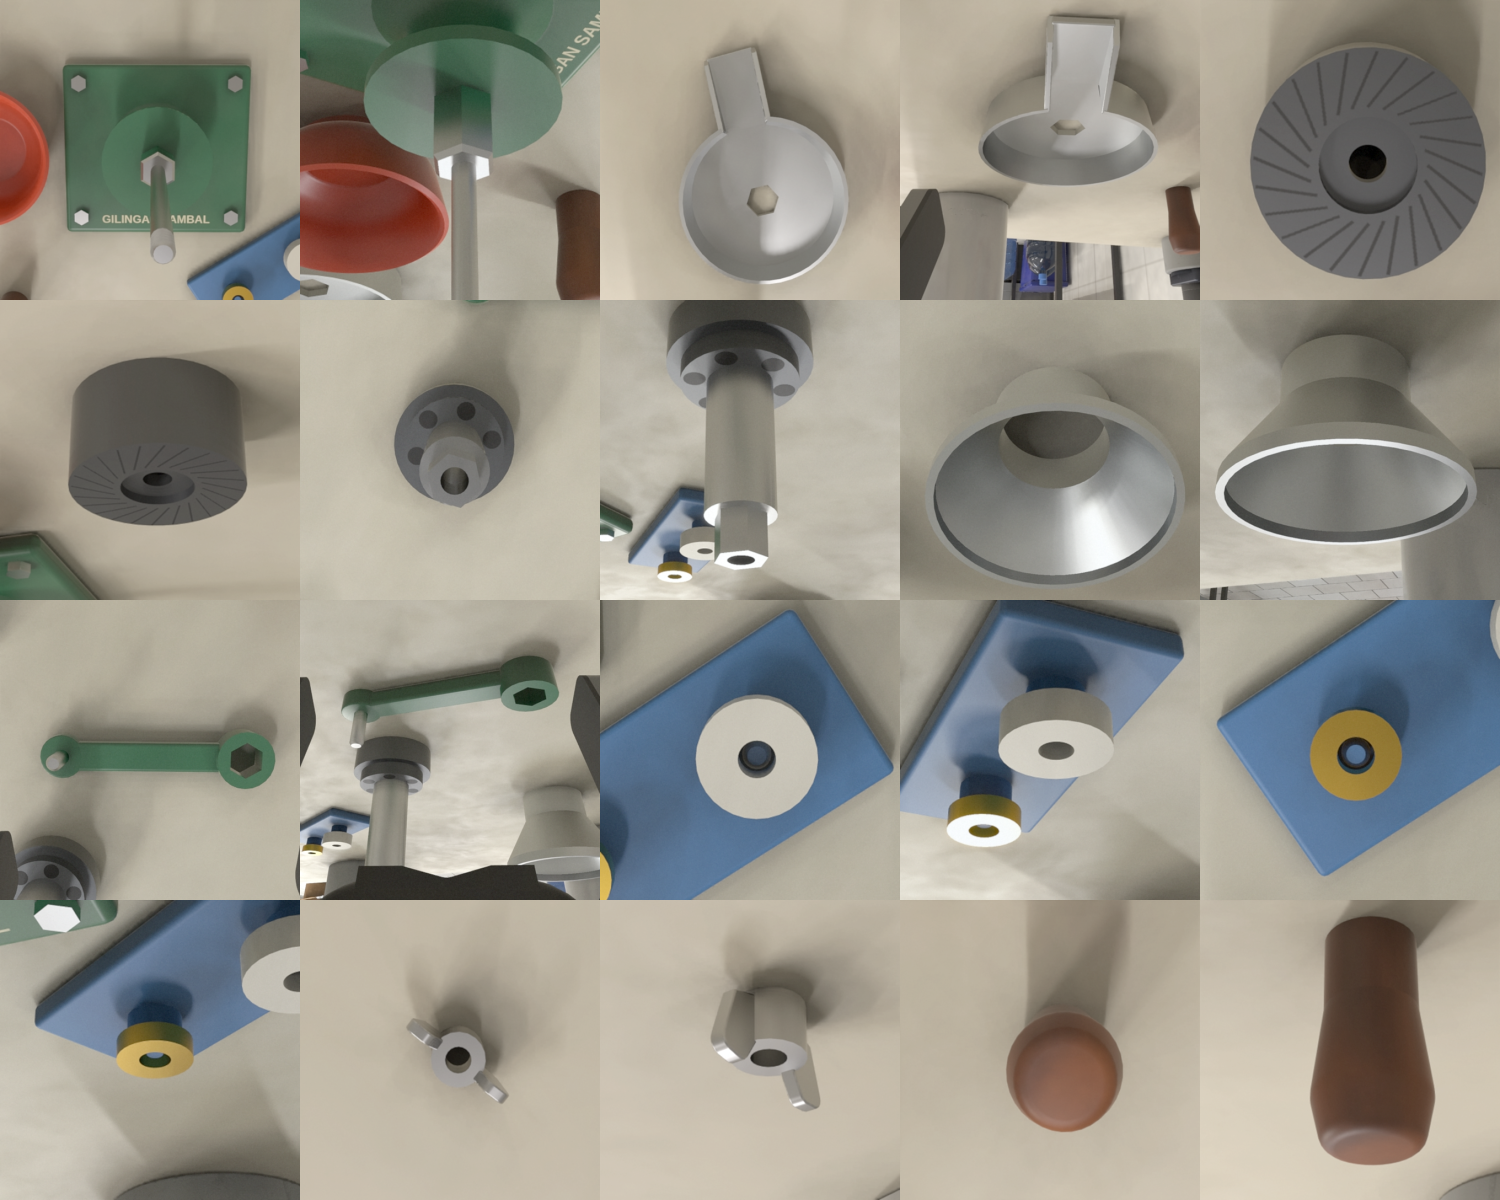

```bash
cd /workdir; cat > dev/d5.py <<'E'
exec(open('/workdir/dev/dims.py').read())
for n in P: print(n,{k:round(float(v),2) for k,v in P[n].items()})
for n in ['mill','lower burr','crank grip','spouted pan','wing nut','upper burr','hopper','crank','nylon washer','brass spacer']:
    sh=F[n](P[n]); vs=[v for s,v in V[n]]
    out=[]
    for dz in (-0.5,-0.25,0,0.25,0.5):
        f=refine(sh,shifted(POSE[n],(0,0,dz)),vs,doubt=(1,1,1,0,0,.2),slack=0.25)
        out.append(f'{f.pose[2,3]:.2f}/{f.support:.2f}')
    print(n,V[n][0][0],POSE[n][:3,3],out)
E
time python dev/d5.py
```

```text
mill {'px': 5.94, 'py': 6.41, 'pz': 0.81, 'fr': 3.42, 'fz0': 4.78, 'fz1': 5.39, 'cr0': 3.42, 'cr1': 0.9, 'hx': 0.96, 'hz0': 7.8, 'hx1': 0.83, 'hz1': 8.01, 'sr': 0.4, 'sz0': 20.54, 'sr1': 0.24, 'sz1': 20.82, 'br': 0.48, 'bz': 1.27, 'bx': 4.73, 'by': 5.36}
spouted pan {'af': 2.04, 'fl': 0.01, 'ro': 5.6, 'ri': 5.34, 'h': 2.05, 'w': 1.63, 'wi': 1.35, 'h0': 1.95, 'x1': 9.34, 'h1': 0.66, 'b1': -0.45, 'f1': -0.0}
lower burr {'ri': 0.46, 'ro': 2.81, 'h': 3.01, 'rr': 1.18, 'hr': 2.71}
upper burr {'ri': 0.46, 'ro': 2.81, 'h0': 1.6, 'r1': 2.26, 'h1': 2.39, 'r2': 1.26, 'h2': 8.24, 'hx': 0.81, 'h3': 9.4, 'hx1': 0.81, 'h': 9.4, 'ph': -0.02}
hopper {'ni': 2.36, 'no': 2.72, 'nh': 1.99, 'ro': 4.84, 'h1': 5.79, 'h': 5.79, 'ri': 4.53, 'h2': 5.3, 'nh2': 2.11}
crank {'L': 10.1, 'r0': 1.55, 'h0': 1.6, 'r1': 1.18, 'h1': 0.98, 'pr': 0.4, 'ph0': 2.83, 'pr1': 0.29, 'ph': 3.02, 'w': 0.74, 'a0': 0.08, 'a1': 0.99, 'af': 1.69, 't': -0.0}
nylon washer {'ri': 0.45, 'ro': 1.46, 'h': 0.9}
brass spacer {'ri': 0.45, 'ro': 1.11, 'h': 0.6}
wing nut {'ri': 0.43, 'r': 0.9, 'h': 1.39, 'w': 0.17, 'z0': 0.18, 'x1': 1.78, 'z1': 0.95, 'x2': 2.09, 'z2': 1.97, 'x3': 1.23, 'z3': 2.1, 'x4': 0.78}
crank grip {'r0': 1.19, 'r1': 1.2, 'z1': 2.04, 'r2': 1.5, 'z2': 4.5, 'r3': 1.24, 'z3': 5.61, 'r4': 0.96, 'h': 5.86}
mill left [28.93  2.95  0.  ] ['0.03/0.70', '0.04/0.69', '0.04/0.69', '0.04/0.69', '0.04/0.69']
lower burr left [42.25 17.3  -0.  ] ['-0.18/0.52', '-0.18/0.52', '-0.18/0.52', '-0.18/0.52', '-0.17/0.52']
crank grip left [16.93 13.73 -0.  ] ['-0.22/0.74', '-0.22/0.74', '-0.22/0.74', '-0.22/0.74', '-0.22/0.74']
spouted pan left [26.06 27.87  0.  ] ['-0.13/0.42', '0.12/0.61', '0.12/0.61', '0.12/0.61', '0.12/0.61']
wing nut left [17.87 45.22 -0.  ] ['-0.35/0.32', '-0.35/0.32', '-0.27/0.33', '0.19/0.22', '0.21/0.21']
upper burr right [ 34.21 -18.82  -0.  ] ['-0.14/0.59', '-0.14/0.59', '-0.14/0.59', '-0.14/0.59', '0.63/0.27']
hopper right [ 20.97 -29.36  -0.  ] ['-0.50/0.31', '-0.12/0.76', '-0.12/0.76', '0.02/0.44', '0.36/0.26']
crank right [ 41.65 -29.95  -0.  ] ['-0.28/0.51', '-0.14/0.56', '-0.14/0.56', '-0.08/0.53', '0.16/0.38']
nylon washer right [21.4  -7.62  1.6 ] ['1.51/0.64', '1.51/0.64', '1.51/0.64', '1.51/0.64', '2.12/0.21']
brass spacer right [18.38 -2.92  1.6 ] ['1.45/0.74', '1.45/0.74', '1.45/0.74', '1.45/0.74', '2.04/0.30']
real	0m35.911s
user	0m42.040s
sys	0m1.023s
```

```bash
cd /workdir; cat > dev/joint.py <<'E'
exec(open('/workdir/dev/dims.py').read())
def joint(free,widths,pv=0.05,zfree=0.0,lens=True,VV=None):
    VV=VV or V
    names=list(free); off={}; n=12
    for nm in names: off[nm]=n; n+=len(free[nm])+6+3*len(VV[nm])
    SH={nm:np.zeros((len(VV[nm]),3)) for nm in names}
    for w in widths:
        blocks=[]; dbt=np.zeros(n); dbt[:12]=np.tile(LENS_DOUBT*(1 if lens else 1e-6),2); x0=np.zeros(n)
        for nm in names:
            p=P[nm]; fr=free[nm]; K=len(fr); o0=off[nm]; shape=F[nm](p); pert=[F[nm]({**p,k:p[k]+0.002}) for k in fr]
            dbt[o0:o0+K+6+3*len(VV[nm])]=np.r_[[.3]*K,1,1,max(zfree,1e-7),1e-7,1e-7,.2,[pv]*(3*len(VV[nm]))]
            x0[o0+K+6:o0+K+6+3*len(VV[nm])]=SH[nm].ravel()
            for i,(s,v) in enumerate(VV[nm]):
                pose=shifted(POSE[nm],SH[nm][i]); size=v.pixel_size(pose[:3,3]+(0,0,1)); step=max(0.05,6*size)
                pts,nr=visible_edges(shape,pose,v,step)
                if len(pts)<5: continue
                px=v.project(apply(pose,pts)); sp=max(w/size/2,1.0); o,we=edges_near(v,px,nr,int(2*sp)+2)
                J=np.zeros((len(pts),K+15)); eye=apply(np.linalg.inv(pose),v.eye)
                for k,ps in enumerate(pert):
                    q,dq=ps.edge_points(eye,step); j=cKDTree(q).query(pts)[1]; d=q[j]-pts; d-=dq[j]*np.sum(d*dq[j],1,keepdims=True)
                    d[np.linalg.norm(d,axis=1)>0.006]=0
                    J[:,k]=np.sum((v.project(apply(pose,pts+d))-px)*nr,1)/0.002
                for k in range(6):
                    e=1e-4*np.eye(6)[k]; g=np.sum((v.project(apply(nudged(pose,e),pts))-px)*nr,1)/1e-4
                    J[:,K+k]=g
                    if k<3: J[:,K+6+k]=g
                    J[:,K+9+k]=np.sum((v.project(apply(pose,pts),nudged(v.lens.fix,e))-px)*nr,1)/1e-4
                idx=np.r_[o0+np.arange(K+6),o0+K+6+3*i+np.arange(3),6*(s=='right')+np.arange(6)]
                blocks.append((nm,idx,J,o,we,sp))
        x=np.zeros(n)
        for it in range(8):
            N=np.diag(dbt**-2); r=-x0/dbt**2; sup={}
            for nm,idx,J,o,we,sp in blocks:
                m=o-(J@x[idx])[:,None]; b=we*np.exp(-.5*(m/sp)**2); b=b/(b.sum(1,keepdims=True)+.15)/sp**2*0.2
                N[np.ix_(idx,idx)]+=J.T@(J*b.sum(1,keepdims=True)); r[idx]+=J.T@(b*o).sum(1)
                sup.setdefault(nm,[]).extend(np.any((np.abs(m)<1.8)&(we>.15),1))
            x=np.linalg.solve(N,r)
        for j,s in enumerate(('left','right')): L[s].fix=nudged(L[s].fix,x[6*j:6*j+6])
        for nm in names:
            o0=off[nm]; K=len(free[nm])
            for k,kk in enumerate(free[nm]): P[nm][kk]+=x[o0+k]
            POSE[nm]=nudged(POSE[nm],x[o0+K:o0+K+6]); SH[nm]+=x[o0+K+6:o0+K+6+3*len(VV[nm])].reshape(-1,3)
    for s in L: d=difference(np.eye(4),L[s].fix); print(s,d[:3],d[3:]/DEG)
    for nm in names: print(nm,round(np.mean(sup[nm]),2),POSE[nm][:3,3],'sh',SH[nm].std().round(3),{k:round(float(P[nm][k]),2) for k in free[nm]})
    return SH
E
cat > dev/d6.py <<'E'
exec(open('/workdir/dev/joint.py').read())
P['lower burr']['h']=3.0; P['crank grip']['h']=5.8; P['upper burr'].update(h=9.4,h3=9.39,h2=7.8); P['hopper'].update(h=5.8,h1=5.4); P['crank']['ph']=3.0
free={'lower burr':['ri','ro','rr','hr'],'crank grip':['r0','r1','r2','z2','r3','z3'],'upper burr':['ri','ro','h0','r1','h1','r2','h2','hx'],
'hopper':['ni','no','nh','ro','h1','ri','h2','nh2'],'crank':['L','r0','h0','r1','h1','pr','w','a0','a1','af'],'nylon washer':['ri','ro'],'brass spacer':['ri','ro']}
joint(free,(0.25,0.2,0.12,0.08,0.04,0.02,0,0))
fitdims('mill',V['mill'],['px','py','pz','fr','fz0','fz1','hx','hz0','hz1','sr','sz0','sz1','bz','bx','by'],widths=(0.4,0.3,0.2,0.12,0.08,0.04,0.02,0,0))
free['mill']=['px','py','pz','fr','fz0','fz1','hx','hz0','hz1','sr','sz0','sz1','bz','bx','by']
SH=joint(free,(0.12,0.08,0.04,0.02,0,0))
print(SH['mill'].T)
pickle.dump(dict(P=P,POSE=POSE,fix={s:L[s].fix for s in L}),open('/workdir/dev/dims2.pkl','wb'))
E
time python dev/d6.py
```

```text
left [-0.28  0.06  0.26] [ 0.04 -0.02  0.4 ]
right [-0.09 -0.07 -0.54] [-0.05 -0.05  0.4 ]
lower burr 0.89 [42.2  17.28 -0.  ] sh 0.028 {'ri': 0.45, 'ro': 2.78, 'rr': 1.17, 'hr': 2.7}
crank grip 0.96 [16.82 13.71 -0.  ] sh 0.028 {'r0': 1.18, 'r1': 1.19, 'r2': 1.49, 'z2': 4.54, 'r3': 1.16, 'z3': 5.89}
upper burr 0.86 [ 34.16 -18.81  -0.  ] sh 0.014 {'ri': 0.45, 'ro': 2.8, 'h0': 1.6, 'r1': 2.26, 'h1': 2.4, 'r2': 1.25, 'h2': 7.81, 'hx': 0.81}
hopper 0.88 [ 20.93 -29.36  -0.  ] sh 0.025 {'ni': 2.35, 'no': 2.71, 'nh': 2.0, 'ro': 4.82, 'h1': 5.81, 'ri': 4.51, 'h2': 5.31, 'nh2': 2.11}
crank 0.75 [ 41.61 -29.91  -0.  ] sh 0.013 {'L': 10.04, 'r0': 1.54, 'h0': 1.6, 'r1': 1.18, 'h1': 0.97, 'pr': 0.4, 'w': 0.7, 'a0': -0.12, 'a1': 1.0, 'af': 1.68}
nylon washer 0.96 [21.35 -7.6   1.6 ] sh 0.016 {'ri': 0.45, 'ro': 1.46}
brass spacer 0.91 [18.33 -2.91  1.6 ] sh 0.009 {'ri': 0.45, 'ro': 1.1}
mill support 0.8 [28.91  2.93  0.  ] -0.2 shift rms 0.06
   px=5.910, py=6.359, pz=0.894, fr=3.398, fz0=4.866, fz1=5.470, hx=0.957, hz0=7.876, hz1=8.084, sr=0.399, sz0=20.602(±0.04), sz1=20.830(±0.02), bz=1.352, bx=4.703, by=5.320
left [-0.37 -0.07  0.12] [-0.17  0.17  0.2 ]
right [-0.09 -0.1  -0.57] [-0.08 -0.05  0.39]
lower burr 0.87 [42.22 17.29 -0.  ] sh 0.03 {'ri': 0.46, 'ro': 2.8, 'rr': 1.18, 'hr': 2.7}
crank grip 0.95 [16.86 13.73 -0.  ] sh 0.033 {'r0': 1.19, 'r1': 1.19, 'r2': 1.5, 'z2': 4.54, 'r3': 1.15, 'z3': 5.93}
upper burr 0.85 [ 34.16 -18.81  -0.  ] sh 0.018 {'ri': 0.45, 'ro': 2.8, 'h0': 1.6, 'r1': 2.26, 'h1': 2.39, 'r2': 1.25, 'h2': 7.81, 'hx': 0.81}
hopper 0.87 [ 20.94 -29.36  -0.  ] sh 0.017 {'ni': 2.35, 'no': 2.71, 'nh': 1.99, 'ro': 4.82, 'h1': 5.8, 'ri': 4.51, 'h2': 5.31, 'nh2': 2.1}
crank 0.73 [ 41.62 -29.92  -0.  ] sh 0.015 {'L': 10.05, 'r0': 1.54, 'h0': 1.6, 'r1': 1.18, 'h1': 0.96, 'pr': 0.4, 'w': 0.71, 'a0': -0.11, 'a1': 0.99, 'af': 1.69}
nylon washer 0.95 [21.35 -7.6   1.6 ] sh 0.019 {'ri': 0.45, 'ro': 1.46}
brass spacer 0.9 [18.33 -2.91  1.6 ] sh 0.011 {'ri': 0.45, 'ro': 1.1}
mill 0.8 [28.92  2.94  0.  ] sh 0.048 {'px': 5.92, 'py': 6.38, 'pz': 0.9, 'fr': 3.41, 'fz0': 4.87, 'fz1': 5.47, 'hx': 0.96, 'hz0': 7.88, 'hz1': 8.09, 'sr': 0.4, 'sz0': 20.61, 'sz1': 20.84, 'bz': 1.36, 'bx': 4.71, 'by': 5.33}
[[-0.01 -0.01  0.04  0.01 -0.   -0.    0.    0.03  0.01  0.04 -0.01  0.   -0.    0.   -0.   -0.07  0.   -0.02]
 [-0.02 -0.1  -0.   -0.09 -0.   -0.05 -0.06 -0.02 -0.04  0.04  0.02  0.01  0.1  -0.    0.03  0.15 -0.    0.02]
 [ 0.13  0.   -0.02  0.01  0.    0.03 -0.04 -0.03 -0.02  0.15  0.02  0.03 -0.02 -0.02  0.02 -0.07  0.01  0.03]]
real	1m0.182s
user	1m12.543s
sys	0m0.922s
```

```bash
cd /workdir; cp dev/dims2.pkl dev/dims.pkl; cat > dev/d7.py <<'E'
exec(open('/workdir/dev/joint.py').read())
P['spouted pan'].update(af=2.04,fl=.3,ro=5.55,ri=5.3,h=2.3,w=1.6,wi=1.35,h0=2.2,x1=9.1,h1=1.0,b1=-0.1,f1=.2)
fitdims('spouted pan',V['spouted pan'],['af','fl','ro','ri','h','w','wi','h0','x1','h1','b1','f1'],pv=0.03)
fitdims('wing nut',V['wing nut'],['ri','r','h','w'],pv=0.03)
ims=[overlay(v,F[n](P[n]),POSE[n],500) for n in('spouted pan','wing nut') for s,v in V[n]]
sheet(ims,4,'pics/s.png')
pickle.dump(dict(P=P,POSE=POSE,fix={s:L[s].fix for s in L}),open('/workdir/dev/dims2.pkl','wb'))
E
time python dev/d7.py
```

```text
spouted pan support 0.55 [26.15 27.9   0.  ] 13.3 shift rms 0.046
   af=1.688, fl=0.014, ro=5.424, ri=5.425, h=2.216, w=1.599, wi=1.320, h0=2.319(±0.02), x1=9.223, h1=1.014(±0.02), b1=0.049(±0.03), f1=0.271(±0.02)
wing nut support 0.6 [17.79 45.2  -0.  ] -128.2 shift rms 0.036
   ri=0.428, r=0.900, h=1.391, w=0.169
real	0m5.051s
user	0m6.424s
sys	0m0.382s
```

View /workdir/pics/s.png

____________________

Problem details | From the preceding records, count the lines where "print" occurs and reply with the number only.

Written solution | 5